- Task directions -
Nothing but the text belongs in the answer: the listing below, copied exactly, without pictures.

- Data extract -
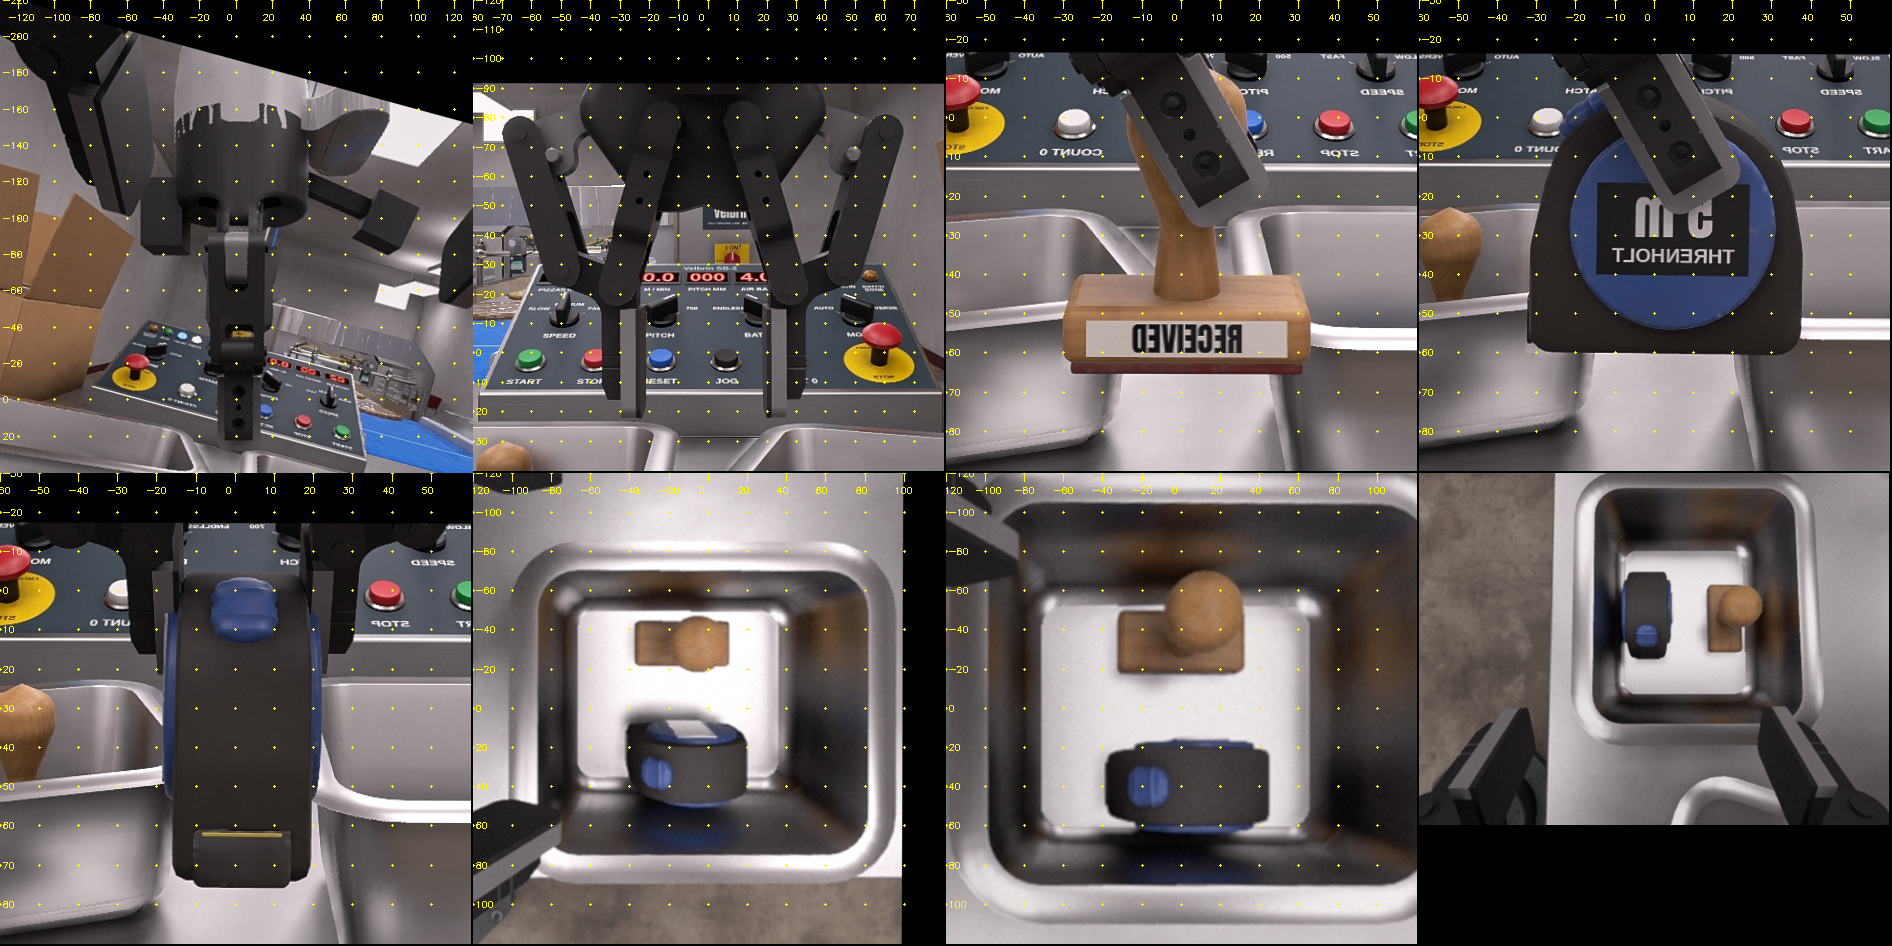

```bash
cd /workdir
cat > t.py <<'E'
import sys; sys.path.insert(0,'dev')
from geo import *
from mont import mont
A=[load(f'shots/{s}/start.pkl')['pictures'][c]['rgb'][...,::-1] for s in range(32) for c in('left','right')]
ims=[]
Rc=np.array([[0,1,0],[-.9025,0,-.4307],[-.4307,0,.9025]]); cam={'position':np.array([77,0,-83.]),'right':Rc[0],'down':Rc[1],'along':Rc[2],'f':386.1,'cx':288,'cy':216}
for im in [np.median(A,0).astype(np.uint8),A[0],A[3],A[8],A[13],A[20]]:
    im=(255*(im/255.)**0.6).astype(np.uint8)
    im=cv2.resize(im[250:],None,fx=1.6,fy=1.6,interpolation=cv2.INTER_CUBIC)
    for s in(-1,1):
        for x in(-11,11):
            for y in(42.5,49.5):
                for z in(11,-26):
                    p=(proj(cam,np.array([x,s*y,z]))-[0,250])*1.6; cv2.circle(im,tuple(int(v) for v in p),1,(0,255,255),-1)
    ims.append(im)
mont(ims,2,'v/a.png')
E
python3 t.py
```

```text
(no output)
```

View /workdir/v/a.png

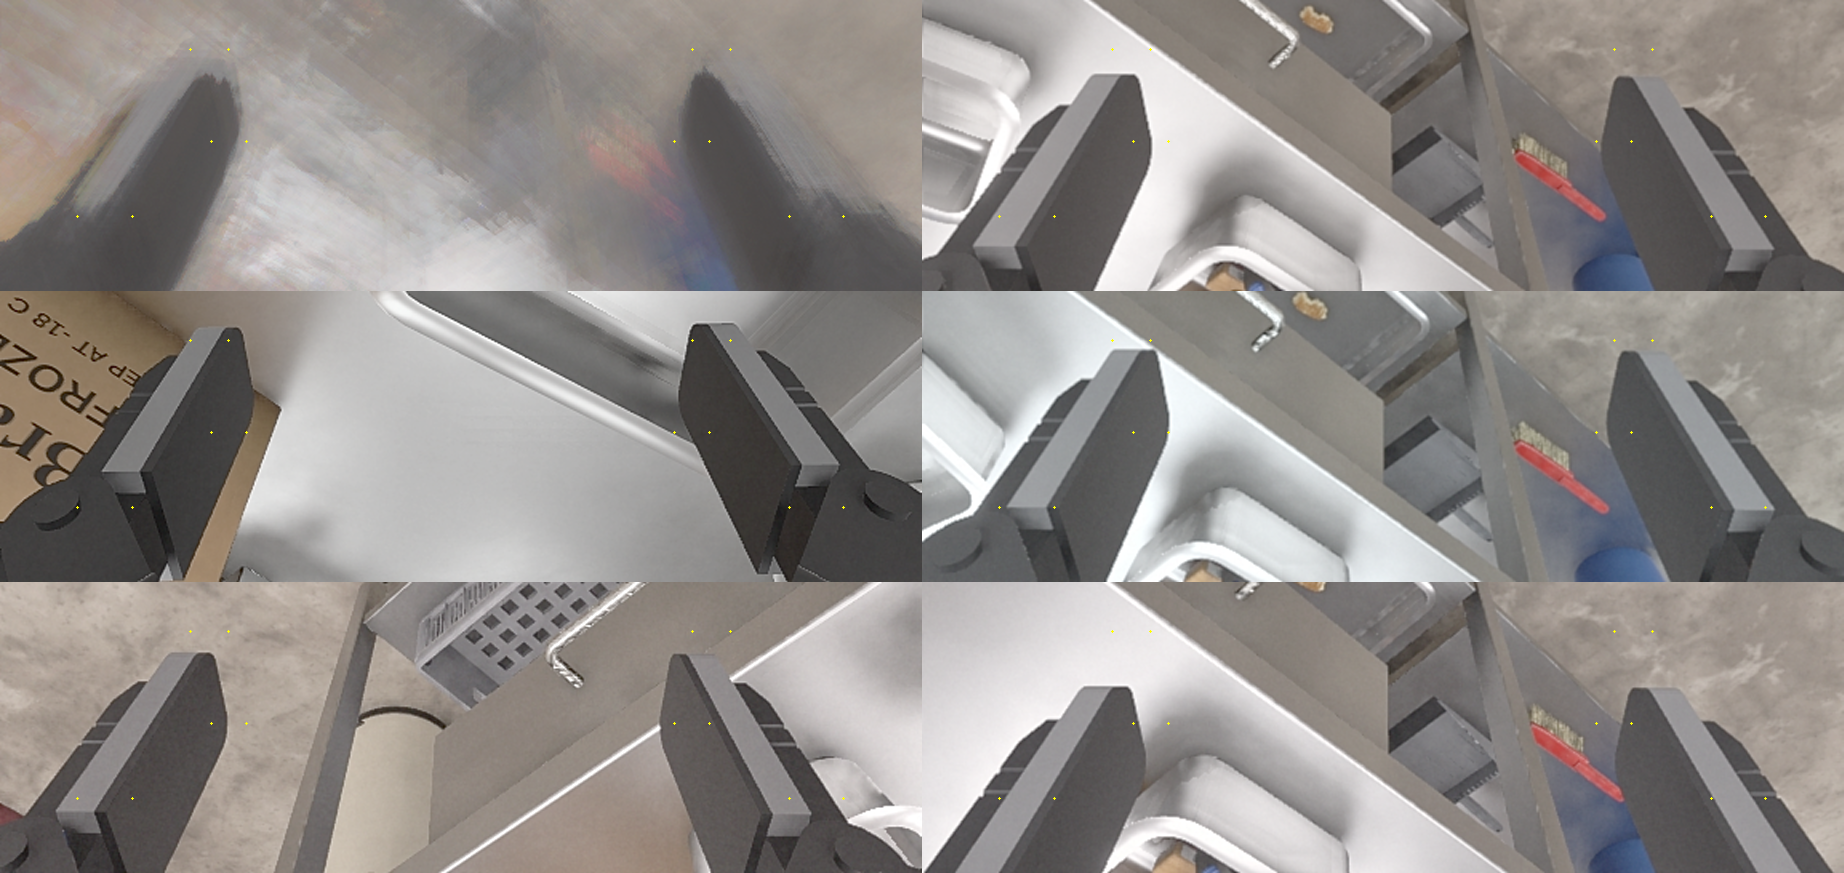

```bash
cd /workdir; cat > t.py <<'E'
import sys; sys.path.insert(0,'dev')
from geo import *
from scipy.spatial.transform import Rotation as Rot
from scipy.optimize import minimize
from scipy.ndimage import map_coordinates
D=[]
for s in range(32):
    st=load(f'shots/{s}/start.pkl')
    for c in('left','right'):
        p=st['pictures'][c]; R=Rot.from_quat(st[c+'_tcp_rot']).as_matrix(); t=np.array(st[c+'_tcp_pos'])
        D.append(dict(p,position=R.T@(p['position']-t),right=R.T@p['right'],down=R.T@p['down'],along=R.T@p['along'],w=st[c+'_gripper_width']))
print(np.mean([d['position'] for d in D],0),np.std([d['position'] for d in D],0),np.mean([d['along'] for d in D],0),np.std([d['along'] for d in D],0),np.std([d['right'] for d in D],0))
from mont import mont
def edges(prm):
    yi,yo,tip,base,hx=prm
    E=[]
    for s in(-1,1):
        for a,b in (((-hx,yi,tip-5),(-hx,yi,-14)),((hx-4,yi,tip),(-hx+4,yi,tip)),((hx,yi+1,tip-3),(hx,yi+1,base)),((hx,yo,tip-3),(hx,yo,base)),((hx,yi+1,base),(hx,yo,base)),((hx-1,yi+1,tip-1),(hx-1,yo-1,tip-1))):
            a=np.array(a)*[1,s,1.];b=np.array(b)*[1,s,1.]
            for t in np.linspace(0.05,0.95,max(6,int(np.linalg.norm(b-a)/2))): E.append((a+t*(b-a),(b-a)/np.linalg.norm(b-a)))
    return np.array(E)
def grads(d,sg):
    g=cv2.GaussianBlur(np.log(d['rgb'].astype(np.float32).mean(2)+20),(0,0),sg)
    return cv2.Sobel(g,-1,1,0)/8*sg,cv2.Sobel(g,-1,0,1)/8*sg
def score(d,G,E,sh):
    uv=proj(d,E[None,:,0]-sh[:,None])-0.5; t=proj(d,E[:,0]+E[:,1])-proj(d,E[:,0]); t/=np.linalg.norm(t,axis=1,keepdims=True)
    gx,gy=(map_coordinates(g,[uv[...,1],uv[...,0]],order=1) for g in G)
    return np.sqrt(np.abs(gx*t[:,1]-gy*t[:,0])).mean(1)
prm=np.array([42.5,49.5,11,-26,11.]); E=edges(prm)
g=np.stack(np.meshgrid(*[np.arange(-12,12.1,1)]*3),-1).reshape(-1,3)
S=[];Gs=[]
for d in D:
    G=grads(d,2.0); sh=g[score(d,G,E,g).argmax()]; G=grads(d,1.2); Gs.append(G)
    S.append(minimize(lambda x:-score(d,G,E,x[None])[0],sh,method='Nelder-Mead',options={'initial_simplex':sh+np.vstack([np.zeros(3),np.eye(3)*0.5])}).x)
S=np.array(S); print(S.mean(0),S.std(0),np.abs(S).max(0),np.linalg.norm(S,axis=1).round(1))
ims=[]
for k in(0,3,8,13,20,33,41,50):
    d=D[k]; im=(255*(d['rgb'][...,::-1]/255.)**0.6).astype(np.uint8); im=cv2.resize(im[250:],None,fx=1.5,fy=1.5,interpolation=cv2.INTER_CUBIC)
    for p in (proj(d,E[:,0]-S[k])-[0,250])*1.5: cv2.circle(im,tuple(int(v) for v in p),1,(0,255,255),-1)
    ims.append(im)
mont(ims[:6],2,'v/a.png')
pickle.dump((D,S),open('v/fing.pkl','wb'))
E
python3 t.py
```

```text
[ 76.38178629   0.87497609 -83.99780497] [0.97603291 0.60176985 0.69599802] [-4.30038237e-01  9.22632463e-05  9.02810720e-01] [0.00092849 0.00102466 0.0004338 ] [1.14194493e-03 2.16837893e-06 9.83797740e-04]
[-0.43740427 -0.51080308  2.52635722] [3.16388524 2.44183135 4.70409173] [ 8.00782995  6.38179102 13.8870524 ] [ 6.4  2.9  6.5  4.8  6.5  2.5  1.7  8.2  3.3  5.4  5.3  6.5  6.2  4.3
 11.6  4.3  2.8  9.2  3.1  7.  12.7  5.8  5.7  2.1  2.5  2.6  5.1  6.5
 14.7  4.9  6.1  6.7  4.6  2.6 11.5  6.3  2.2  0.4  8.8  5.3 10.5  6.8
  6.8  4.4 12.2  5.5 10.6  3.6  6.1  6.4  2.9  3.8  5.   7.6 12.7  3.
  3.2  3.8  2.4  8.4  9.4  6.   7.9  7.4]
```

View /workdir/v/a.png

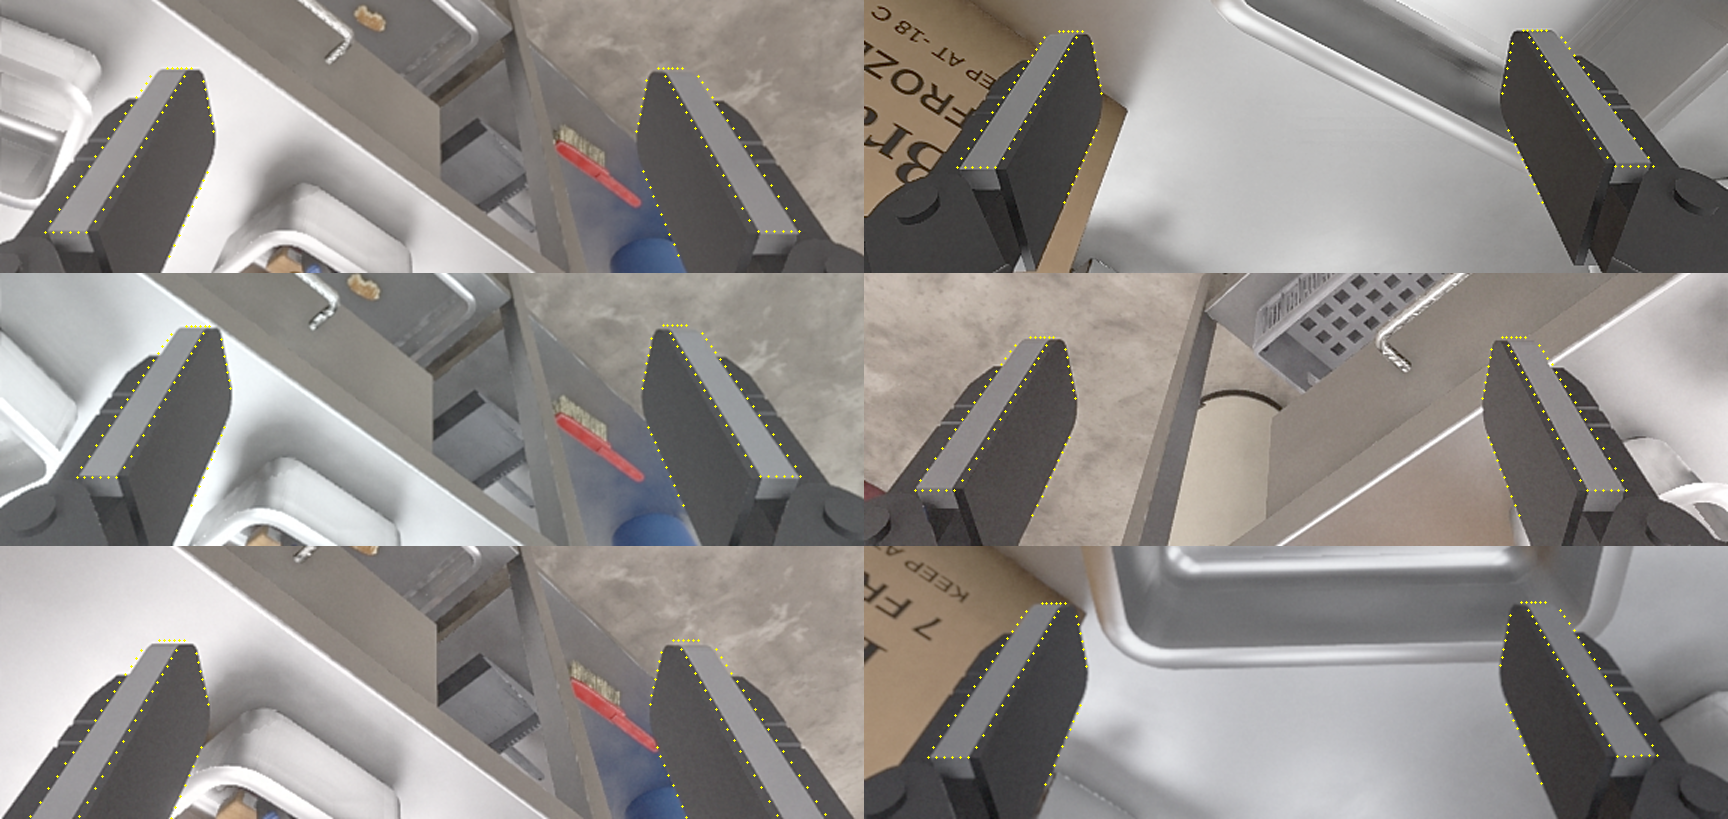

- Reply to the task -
```bash
cd /workdir
cat > t.py <<'E'
import sys; sys.path.insert(0,'dev')
from geo import *
from mont import mont
A=[load(f'shots/{s}/start.pkl')['pictures'][c]['rgb'][...,::-1] for s in range(32) for c in('left','right')]
ims=[]
Rc=np.array([[0,1,0],[-.9025,0,-.4307],[-.4307,0,.9025]]); cam={'position':np.array([77,0,-83.]),'right':Rc[0],'down':Rc[1],'along':Rc[2],'f':386.1,'cx':288,'cy':216}
for im in [np.median(A,0).astype(np.uint8),A[0],A[3],A[8],A[13],A[20]]:
    im=(255*(im/255.)**0.6).astype(np.uint8)
    im=cv2.resize(im[250:],None,fx=1.6,fy=1.6,interpolation=cv2.INTER_CUBIC)
    for s in(-1,1):
        for x in(-11,11):
            for y in(42.5,49.5):
                for z in(11,-26):
                    p=(proj(cam,np.array([x,s*y,z]))-[0,250])*1.6; cv2.circle(im,tuple(int(v) for v in p),1,(0,255,255),-1)
    ims.append(im)
mont(ims,2,'v/a.png')
E
python3 t.py
```

```text
(no output)
```

View /workdir/v/a.png


```bash
cd /workdir; cat > t.py <<'E'
import sys; sys.path.insert(0,'dev')
from geo import *
from scipy.spatial.transform import Rotation as Rot
from scipy.optimize import minimize
from scipy.ndimage import map_coordinates
D=[]
for s in range(32):
    st=load(f'shots/{s}/start.pkl')
    for c in('left','right'):
        p=st['pictures'][c]; R=Rot.from_quat(st[c+'_tcp_rot']).as_matrix(); t=np.array(st[c+'_tcp_pos'])
        D.append(dict(p,position=R.T@(p['position']-t),right=R.T@p['right'],down=R.T@p['down'],along=R.T@p['along'],w=st[c+'_gripper_width']))
print(np.mean([d['position'] for d in D],0),np.std([d['position'] for d in D],0),np.mean([d['along'] for d in D],0),np.std([d['along'] for d in D],0),np.std([d['right'] for d in D],0))
from mont import mont
def edges(prm):
    yi,yo,tip,base,hx=prm
    E=[]
    for s in(-1,1):
        for a,b in (((-hx,yi,tip-5),(-hx,yi,-14)),((hx-4,yi,tip),(-hx+4,yi,tip)),((hx,yi+1,tip-3),(hx,yi+1,base)),((hx,yo,tip-3),(hx,yo,base)),((hx,yi+1,base),(hx,yo,base)),((hx-1,yi+1,tip-1),(hx-1,yo-1,tip-1))):
            a=np.array(a)*[1,s,1.];b=np.array(b)*[1,s,1.]
            for t in np.linspace(0.05,0.95,max(6,int(np.linalg.norm(b-a)/2))): E.append((a+t*(b-a),(b-a)/np.linalg.norm(b-a)))
    return np.array(E)
def grads(d,sg):
    g=cv2.GaussianBlur(np.log(d['rgb'].astype(np.float32).mean(2)+20),(0,0),sg)
    return cv2.Sobel(g,-1,1,0)/8*sg,cv2.Sobel(g,-1,0,1)/8*sg
def score(d,G,E,sh):
    uv=proj(d,E[None,:,0]-sh[:,None])-0.5; t=proj(d,E[:,0]+E[:,1])-proj(d,E[:,0]); t/=np.linalg.norm(t,axis=1,keepdims=True)
    gx,gy=(map_coordinates(g,[uv[...,1],uv[...,0]],order=1) for g in G)
    return np.sqrt(np.abs(gx*t[:,1]-gy*t[:,0])).mean(1)
prm=np.array([42.5,49.5,11,-26,11.]); E=edges(prm)
g=np.stack(np.meshgrid(*[np.arange(-12,12.1,1)]*3),-1).reshape(-1,3)
S=[];Gs=[]
for d in D:
    G=grads(d,2.0); sh=g[score(d,G,E,g).argmax()]; G=grads(d,1.2); Gs.append(G)
    S.append(minimize(lambda x:-score(d,G,E,x[None])[0],sh,method='Nelder-Mead',options={'initial_simplex':sh+np.vstack([np.zeros(3),np.eye(3)*0.5])}).x)
S=np.array(S); print(S.mean(0),S.std(0),np.abs(S).max(0),np.linalg.norm(S,axis=1).round(1))
ims=[]
for k in(0,3,8,13,20,33,41,50):
    d=D[k]; im=(255*(d['rgb'][...,::-1]/255.)**0.6).astype(np.uint8); im=cv2.resize(im[250:],None,fx=1.5,fy=1.5,interpolation=cv2.INTER_CUBIC)
    for p in (proj(d,E[:,0]-S[k])-[0,250])*1.5: cv2.circle(im,tuple(int(v) for v in p),1,(0,255,255),-1)
    ims.append(im)
mont(ims[:6],2,'v/a.png')
pickle.dump((D,S),open('v/fing.pkl','wb'))
E
python3 t.py
```

```text
[ 76.38178629   0.87497609 -83.99780497] [0.97603291 0.60176985 0.69599802] [-4.30038237e-01  9.22632463e-05  9.02810720e-01] [0.00092849 0.00102466 0.0004338 ] [1.14194493e-03 2.16837893e-06 9.83797740e-04]
[-0.43740427 -0.51080308  2.52635722] [3.16388524 2.44183135 4.70409173] [ 8.00782995  6.38179102 13.8870524 ] [ 6.4  2.9  6.5  4.8  6.5  2.5  1.7  8.2  3.3  5.4  5.3  6.5  6.2  4.3
 11.6  4.3  2.8  9.2  3.1  7.  12.7  5.8  5.7  2.1  2.5  2.6  5.1  6.5
 14.7  4.9  6.1  6.7  4.6  2.6 11.5  6.3  2.2  0.4  8.8  5.3 10.5  6.8
  6.8  4.4 12.2  5.5 10.6  3.6  6.1  6.4  2.9  3.8  5.   7.6 12.7  3.
  3.2  3.8  2.4  8.4  9.4  6.   7.9  7.4]
```

View /workdir/v/a.png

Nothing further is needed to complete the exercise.